(610d) Structure, Function, and Stability of Enzymes Covalently Attached to Oxidized Carbon Nanotubes

Authors: 
Asuri, P. - Presenter, Rensselaer Polytechnic Institute
Karajanagi, S. S. - Presenter, Rensselaer Polytechnic Institute
Pangule, R. C. - Presenter, Rensselaer Polytechnic Institute
Shah, D. A. - Presenter, Rensselaer Polytechnic Institute
Bale, S. S. - Presenter, Rensselaer Polytechnic Institute
Kane, R. S. - Presenter, Rensselaer Polytechnic Institute
Dordick, J. S. - Presenter, Rensselaer Polytechnic Institute


We report the activity, stability, and reusability of enzyme-carbon nanotube conjugates in aqueous solutions. A variety of functionally unrelated enzymes were covalently attached to oxidized single- and multi-walled carbon nanotubes (SWNTs and MWNTs). These conjugates were soluble in aqueous buffer, retained a high fraction of their native activity; and the intrinsic high length of the nanotubes led to facile filtration for reuse. The nanotube-enzyme conjugates were also more stable at elevated temperatures relative to their solution phase counterparts.

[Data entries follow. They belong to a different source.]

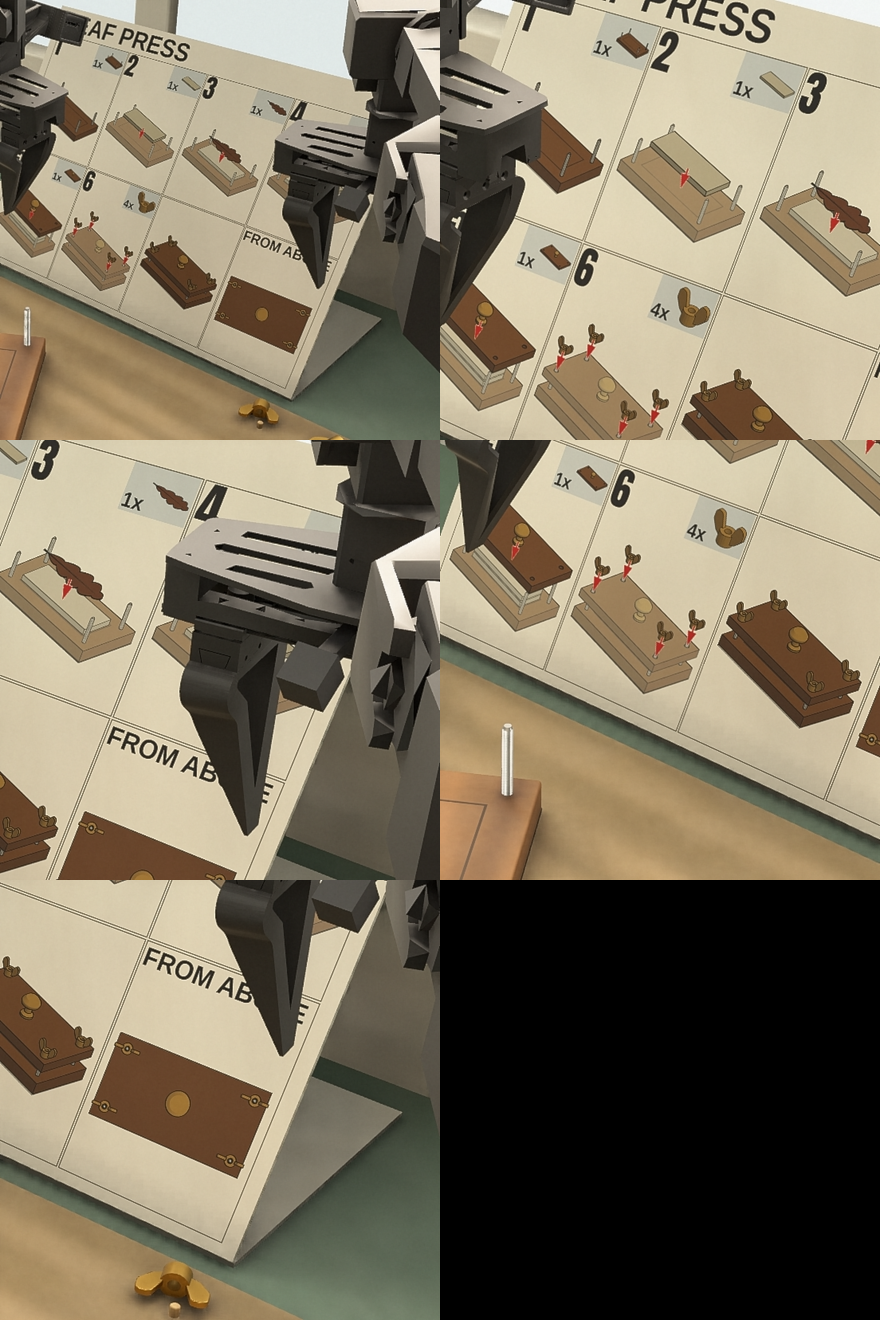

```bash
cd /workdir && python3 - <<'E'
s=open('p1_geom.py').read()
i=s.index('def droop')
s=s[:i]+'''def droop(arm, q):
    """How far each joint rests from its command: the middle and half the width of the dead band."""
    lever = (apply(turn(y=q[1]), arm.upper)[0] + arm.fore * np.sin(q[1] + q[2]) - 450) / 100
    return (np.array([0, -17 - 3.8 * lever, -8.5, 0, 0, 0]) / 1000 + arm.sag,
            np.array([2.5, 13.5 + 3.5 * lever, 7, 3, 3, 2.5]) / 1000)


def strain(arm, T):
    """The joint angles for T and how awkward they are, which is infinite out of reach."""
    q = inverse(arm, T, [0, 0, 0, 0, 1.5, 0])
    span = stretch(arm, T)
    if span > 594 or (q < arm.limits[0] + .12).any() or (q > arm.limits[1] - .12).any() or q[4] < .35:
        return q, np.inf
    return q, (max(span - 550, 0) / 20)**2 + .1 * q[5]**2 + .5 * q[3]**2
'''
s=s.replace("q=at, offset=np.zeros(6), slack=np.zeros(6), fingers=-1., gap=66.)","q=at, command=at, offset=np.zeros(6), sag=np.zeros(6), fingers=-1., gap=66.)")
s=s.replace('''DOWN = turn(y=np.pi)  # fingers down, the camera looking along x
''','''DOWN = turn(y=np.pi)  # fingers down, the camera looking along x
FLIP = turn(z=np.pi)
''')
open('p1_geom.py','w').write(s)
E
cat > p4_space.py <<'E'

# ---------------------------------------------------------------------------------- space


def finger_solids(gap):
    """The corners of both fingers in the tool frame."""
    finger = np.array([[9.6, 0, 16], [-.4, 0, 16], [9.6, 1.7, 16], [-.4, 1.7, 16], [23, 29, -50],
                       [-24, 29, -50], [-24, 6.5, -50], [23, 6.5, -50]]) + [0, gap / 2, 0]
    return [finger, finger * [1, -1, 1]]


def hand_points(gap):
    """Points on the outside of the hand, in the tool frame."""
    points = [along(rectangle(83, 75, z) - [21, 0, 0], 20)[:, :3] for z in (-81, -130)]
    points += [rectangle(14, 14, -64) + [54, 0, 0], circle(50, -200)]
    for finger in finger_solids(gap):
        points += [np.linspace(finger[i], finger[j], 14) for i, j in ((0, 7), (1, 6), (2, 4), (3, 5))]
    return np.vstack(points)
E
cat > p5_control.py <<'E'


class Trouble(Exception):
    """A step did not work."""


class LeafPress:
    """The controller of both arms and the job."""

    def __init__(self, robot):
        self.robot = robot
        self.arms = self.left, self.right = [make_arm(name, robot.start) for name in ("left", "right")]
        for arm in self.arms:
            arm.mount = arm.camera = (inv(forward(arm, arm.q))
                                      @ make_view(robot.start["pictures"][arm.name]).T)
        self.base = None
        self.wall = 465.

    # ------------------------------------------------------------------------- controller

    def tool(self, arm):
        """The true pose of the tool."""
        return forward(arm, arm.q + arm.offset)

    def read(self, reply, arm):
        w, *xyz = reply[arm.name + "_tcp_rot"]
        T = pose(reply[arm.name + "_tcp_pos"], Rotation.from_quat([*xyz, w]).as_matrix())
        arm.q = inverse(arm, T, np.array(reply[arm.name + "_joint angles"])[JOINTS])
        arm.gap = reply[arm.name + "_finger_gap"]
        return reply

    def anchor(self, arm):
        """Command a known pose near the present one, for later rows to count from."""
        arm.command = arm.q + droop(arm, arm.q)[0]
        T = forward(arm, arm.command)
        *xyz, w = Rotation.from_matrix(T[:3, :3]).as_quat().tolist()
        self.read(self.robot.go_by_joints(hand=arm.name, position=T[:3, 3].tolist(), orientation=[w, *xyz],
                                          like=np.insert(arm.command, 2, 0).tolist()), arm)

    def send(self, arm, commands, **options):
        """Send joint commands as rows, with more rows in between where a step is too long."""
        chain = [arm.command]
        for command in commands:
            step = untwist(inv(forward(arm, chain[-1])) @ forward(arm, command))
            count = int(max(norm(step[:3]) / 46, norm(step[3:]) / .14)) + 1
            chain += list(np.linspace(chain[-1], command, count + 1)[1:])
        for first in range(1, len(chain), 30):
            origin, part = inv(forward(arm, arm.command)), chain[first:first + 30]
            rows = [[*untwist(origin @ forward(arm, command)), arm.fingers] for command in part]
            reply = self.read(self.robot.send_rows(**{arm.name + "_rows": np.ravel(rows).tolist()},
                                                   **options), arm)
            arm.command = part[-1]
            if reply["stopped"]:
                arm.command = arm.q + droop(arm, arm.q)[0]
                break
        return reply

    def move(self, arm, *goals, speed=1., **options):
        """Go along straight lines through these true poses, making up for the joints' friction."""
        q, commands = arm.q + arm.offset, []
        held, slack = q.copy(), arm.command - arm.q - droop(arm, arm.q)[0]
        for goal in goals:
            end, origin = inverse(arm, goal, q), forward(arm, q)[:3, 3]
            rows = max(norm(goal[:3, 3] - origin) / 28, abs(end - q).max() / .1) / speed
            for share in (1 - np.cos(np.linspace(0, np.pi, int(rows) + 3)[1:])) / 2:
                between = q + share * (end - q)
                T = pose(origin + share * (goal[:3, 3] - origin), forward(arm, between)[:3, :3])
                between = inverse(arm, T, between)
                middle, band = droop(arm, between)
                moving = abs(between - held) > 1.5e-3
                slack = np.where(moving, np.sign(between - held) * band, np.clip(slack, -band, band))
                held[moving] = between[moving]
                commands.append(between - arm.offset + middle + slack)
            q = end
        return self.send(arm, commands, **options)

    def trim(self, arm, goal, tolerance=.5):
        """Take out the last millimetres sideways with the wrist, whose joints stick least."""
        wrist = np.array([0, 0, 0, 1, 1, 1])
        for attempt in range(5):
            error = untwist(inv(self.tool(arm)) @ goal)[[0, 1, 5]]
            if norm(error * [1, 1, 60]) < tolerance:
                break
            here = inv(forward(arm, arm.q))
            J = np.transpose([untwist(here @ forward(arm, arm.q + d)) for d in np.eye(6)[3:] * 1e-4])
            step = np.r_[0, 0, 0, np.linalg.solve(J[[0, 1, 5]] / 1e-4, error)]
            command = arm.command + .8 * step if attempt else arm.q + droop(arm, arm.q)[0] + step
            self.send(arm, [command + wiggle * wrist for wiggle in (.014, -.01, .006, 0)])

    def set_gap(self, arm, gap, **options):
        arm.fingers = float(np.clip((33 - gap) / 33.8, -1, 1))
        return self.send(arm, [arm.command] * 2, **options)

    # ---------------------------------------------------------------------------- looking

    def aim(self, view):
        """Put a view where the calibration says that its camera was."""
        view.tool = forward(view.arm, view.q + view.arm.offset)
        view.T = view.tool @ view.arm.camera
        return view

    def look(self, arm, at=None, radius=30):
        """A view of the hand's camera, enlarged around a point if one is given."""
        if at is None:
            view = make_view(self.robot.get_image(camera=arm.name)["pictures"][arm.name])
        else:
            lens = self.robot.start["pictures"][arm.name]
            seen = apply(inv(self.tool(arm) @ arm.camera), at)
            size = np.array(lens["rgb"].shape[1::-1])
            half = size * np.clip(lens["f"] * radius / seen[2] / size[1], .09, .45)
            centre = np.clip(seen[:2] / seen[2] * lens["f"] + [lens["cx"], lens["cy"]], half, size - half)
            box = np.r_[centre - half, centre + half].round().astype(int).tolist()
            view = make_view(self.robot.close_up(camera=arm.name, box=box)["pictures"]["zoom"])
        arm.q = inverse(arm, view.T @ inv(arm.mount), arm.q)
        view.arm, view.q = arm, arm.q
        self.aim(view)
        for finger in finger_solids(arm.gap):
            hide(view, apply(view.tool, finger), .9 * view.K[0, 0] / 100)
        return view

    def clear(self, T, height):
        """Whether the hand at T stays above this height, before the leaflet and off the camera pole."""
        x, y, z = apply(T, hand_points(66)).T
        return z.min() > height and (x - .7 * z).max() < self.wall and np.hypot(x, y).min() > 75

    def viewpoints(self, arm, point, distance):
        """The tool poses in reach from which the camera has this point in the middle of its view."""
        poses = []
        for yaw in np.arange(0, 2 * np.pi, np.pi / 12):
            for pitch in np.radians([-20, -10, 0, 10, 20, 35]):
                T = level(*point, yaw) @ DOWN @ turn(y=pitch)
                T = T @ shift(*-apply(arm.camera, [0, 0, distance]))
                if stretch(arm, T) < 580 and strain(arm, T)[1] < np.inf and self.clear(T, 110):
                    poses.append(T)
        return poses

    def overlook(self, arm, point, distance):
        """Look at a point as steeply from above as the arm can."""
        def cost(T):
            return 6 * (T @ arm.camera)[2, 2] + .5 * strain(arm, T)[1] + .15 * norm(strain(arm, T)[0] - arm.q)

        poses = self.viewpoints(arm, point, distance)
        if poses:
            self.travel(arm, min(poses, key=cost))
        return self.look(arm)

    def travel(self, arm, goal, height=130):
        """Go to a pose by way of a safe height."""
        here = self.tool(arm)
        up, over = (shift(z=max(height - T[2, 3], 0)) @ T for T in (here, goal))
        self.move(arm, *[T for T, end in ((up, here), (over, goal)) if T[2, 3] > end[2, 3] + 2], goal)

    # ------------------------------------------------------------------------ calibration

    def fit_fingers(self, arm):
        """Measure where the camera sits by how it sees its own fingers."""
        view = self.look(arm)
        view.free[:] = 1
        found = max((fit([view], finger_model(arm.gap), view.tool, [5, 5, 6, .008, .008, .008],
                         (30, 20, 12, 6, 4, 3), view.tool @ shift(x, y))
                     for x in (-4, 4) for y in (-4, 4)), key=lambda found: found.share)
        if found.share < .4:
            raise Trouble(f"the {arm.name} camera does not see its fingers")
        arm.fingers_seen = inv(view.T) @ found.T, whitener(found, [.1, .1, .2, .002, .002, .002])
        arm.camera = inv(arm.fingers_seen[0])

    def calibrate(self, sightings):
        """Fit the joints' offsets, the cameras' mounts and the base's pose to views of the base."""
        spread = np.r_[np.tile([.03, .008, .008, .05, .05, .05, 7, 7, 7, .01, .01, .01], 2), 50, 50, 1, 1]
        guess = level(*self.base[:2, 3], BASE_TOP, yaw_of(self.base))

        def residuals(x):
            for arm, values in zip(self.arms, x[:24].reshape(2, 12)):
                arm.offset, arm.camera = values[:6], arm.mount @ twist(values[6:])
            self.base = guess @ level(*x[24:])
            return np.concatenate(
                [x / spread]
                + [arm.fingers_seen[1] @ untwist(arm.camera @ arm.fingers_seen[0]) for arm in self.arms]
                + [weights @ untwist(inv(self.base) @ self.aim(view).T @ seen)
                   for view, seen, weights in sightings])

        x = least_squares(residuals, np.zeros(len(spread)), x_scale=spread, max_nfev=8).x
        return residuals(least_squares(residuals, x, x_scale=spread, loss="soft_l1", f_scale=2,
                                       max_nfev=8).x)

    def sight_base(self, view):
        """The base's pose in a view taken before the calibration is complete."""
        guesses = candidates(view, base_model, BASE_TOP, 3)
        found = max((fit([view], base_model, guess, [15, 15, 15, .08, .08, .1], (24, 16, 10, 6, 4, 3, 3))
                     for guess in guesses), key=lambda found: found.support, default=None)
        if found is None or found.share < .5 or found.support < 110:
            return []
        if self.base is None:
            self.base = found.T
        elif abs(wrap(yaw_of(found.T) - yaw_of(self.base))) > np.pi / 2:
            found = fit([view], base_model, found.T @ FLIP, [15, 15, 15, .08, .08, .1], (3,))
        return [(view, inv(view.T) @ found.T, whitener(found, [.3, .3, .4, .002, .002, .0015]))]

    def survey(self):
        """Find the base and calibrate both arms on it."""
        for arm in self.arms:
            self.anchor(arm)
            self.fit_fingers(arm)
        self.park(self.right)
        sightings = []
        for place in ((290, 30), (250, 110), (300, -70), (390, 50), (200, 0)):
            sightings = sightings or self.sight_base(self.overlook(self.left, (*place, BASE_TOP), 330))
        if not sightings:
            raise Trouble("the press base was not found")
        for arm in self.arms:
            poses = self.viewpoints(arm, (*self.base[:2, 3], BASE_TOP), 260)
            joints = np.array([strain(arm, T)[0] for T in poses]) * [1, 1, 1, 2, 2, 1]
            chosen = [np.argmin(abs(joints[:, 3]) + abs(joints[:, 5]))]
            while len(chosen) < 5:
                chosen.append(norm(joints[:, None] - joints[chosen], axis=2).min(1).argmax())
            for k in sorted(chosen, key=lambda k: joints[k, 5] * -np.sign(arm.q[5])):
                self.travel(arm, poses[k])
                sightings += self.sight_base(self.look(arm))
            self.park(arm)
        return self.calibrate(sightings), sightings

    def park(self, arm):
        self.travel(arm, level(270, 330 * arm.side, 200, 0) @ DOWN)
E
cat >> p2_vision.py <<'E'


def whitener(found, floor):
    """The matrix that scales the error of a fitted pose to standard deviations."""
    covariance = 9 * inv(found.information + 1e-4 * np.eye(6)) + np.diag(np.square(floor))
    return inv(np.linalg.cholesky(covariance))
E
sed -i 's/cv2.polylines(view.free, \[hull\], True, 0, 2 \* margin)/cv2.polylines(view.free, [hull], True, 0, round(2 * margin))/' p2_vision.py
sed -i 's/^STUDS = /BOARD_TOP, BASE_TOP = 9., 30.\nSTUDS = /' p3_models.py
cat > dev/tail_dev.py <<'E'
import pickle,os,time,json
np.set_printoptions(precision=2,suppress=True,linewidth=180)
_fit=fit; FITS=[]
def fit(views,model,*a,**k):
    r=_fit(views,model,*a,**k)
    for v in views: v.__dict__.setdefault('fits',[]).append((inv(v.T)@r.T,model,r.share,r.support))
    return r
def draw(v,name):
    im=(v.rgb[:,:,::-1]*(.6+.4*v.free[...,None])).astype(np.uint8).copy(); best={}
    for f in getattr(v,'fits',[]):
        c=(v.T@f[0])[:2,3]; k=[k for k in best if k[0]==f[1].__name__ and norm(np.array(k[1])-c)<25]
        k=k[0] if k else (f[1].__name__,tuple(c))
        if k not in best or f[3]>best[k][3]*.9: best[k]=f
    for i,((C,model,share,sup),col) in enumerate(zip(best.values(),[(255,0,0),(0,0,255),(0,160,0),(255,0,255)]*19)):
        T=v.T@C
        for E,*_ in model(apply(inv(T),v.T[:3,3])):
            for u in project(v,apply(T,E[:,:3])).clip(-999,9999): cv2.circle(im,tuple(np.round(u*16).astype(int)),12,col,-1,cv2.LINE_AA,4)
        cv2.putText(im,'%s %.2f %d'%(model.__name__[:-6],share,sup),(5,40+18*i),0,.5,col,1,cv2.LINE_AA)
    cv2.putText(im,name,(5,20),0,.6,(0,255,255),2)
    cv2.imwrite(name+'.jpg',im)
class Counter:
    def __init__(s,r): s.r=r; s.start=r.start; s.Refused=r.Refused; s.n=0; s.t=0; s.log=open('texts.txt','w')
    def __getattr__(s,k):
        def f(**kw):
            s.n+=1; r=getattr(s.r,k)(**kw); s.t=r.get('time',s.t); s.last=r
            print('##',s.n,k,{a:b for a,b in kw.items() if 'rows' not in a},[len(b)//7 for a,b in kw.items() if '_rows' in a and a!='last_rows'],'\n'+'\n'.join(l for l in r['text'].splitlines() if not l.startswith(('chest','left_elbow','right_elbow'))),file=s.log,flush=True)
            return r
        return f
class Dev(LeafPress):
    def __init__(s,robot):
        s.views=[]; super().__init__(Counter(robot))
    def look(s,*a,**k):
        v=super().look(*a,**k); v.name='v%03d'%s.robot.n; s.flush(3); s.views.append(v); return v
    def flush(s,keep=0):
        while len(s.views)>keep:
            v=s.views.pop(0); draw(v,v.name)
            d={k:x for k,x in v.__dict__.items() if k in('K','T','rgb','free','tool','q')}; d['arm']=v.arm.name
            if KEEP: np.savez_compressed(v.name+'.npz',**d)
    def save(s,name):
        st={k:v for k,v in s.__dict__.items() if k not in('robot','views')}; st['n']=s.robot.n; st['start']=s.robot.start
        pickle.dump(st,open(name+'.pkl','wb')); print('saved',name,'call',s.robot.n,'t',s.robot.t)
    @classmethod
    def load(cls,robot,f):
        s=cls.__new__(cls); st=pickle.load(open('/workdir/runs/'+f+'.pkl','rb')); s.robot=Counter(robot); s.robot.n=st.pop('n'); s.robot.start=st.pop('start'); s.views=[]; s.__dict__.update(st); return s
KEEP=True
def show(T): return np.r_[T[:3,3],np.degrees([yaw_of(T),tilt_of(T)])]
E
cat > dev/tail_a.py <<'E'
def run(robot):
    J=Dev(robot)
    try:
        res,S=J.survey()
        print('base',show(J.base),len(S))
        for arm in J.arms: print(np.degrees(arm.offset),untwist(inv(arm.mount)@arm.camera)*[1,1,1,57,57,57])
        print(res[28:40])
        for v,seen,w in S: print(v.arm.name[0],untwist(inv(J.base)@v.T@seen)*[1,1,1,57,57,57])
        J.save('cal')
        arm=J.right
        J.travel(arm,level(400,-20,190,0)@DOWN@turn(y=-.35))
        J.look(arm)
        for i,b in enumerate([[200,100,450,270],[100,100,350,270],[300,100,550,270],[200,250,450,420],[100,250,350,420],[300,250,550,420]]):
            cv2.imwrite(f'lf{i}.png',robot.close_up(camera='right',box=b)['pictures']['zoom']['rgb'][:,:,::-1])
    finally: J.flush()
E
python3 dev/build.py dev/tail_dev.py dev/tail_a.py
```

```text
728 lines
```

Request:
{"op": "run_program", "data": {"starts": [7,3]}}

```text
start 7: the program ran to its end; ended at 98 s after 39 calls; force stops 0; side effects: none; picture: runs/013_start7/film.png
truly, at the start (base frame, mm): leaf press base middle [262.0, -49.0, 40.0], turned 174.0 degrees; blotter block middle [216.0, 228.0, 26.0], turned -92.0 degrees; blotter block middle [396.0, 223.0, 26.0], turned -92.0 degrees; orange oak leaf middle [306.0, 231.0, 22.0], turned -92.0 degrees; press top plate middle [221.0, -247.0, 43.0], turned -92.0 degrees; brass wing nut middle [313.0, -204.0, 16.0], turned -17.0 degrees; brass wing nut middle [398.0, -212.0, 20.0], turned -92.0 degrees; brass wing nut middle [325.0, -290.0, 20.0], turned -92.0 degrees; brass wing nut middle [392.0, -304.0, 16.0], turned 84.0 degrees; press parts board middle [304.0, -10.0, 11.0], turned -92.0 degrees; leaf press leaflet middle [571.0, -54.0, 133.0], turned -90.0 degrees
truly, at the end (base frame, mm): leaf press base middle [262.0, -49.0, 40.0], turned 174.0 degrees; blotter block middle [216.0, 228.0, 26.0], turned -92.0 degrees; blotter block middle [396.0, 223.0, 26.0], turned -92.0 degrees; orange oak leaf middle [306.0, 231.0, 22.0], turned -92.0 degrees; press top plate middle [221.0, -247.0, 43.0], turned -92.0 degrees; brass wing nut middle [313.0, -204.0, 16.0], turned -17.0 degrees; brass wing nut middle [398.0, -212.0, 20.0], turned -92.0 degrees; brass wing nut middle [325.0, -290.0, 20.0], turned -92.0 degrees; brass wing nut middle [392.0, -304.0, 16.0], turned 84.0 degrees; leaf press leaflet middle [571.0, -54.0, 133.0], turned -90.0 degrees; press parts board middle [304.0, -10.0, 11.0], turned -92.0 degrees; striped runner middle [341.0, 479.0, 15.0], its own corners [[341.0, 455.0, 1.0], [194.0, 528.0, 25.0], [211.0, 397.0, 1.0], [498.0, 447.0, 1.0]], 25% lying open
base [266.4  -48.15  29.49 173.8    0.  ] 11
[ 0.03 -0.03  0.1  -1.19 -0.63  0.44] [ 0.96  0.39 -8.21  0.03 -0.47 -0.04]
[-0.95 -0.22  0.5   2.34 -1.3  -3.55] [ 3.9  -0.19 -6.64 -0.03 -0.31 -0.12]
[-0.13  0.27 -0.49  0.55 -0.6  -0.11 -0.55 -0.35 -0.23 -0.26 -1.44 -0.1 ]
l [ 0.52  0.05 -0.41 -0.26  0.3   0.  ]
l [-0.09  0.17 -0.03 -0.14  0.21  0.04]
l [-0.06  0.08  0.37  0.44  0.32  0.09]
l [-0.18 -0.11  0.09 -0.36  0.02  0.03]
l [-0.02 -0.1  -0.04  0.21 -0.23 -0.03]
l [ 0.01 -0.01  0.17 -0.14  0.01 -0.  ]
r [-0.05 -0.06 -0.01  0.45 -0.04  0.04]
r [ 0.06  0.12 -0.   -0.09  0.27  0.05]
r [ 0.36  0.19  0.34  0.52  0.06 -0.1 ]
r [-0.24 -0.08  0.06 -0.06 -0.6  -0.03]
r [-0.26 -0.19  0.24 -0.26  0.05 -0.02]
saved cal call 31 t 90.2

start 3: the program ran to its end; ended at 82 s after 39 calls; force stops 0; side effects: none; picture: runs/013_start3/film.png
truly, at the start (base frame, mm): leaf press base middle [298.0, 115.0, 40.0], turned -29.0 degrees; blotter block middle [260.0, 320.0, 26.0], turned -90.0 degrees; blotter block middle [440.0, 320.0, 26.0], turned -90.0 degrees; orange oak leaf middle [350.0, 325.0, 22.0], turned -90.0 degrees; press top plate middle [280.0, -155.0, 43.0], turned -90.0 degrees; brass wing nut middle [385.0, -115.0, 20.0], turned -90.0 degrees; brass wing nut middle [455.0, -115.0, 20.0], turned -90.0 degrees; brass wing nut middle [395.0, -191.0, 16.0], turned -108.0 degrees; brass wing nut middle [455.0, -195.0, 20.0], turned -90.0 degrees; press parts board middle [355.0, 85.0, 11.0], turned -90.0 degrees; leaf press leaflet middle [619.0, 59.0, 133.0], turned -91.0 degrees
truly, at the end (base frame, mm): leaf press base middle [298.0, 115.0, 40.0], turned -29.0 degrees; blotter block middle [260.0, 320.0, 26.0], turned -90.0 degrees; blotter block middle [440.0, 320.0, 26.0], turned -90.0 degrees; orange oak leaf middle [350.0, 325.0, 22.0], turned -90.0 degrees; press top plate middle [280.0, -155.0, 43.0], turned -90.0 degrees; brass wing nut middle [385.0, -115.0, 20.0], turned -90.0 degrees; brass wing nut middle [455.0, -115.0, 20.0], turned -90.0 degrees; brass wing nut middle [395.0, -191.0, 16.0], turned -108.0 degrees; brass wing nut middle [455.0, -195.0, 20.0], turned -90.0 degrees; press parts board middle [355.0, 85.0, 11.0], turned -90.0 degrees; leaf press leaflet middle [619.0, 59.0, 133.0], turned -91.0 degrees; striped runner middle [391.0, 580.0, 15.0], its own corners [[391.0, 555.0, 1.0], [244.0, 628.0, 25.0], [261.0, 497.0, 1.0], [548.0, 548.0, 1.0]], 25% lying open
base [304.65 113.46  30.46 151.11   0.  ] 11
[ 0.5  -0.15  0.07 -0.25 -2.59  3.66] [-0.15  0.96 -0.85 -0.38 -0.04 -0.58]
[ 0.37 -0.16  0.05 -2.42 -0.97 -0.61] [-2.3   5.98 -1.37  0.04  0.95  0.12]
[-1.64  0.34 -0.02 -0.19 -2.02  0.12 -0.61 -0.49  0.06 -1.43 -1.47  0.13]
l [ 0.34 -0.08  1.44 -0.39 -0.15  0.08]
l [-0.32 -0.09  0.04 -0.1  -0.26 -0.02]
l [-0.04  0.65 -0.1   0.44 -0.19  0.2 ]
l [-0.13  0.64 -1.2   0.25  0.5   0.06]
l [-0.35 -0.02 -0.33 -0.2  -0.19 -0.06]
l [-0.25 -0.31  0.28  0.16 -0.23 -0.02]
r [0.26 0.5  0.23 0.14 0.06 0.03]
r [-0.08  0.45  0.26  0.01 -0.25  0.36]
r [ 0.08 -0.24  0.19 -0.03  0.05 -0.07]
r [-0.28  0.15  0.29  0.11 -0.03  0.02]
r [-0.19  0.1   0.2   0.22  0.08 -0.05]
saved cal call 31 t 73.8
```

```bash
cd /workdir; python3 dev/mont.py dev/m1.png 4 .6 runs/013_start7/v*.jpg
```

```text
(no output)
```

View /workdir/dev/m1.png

Furthermore, the high surface area of SWNTs afforded high enzyme loadings, which allowed for a detailed characterization of the secondary and tertiary structure of the immobilized proteins by circular dichroism and fluorescence spectroscopies, respectively. These enzyme conjugates represent novel preparations that possess the virtues of both soluble and immobilized enzymes, thus providing a unique combination of useful attributes such as low diffusional resistance, high activity and stability, and reusability making them attractive choices for applications ranging from diagnostics and sensing to drug delivery.